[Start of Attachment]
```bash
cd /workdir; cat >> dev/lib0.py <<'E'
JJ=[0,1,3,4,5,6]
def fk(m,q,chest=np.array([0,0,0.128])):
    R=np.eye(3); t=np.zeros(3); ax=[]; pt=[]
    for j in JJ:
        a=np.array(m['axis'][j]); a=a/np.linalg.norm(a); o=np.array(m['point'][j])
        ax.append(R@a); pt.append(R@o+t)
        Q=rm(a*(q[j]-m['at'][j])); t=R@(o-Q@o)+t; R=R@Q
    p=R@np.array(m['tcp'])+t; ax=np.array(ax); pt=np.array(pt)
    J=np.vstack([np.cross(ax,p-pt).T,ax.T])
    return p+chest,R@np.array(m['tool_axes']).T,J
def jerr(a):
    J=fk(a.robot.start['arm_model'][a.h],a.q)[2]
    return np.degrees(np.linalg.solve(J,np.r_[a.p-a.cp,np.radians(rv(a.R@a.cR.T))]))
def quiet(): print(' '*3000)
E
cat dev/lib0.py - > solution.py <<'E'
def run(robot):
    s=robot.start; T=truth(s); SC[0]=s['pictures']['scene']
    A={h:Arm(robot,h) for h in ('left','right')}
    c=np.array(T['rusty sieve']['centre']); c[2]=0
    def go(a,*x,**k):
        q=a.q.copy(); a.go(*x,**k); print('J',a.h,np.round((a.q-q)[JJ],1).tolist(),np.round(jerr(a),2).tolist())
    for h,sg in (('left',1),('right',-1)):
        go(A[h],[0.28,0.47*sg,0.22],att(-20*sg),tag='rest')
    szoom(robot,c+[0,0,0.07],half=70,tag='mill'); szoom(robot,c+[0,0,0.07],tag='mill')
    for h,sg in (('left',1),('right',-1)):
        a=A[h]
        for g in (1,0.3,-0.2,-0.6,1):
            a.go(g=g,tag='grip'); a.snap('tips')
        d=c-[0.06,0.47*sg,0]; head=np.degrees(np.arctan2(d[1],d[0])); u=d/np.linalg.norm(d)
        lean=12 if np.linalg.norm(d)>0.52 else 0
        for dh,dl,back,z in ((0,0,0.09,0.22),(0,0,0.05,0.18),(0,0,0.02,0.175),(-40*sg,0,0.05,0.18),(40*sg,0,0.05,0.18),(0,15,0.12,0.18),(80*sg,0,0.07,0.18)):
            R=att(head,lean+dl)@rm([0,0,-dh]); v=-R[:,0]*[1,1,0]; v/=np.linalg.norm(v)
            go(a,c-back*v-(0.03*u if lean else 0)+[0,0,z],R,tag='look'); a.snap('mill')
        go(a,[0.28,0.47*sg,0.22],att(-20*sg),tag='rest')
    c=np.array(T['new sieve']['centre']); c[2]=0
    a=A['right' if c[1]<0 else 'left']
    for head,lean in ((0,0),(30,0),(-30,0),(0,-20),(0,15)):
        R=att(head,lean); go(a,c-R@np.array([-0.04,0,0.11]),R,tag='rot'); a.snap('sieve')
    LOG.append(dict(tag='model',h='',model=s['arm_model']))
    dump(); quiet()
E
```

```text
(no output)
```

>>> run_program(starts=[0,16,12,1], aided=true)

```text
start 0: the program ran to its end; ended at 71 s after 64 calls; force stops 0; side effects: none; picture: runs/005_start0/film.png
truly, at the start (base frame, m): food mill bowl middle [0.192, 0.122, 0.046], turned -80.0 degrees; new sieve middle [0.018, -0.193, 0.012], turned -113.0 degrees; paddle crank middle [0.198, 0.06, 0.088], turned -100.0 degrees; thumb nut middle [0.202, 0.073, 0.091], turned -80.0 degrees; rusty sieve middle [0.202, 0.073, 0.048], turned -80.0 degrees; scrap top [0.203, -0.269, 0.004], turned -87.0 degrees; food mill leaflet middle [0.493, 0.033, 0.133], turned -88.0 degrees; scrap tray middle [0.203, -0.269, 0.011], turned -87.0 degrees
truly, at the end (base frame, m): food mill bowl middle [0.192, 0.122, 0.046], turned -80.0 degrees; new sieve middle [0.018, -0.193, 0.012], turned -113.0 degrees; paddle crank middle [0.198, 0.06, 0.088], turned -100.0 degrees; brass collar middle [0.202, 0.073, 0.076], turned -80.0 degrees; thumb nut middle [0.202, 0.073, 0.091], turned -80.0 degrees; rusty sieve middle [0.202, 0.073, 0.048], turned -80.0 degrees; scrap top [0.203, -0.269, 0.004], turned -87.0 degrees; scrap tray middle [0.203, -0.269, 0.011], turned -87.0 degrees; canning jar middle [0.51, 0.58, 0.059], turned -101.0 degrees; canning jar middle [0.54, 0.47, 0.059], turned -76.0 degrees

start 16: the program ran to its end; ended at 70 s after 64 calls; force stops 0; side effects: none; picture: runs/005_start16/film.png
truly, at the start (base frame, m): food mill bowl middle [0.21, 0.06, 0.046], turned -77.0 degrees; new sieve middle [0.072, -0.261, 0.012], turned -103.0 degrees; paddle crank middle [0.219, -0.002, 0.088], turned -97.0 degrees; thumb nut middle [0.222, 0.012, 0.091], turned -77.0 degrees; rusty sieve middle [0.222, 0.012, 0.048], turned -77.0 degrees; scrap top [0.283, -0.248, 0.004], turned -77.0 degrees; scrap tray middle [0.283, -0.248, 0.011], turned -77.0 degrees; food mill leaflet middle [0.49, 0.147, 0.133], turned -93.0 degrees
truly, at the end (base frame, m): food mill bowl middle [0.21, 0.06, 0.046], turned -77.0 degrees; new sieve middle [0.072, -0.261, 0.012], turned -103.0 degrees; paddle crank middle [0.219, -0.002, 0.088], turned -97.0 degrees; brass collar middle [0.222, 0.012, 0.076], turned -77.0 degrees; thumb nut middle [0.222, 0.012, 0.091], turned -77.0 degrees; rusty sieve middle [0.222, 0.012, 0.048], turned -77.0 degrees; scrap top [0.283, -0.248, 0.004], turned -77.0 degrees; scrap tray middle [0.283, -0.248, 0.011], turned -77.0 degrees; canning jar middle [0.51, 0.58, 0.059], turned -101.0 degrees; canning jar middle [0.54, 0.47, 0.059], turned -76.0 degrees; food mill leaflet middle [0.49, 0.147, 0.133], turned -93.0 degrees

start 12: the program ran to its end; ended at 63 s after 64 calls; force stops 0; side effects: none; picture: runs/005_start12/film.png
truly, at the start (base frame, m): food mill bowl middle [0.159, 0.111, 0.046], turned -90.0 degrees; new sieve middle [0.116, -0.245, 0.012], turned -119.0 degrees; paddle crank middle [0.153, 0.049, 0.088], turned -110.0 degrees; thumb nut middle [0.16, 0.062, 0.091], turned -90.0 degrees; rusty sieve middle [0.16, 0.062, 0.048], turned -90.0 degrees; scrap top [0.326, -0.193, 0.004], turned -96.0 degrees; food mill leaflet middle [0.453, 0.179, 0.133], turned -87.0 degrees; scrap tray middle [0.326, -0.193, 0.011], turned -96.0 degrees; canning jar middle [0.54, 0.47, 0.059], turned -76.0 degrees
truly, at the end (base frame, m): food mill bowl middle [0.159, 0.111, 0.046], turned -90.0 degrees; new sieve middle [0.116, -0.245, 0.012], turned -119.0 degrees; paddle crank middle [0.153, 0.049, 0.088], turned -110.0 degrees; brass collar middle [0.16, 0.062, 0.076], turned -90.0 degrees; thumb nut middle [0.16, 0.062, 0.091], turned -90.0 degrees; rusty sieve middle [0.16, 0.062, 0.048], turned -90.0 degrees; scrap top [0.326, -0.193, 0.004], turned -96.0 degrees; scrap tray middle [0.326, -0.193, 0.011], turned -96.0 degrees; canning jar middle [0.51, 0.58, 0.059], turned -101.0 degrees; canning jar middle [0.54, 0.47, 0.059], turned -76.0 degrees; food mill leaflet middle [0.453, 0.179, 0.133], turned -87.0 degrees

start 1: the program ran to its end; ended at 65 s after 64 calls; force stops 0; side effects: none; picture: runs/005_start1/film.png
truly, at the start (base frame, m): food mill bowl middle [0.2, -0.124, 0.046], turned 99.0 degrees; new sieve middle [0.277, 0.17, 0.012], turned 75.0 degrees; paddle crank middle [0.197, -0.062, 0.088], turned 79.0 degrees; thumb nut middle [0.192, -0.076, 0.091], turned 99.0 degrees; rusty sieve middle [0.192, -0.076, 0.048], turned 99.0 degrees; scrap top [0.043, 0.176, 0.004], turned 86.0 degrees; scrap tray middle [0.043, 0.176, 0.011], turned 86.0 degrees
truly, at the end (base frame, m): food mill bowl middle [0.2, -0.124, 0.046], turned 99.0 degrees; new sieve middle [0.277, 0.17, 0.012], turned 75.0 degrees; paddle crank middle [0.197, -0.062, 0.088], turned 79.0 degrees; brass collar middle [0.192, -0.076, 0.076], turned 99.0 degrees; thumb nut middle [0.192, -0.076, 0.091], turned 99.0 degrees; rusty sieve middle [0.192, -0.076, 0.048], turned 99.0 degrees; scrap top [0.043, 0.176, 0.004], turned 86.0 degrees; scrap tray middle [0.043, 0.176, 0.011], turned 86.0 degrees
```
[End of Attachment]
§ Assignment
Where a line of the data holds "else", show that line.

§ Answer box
        lean=12 if np.linalg.norm(d)>0.52 else 0
            go(a,c-back*v-(0.03*u if lean else 0)+[0,0,z],R,tag='look'); a.snap('mill')
    a=A['right' if c[1]<0 else 'left']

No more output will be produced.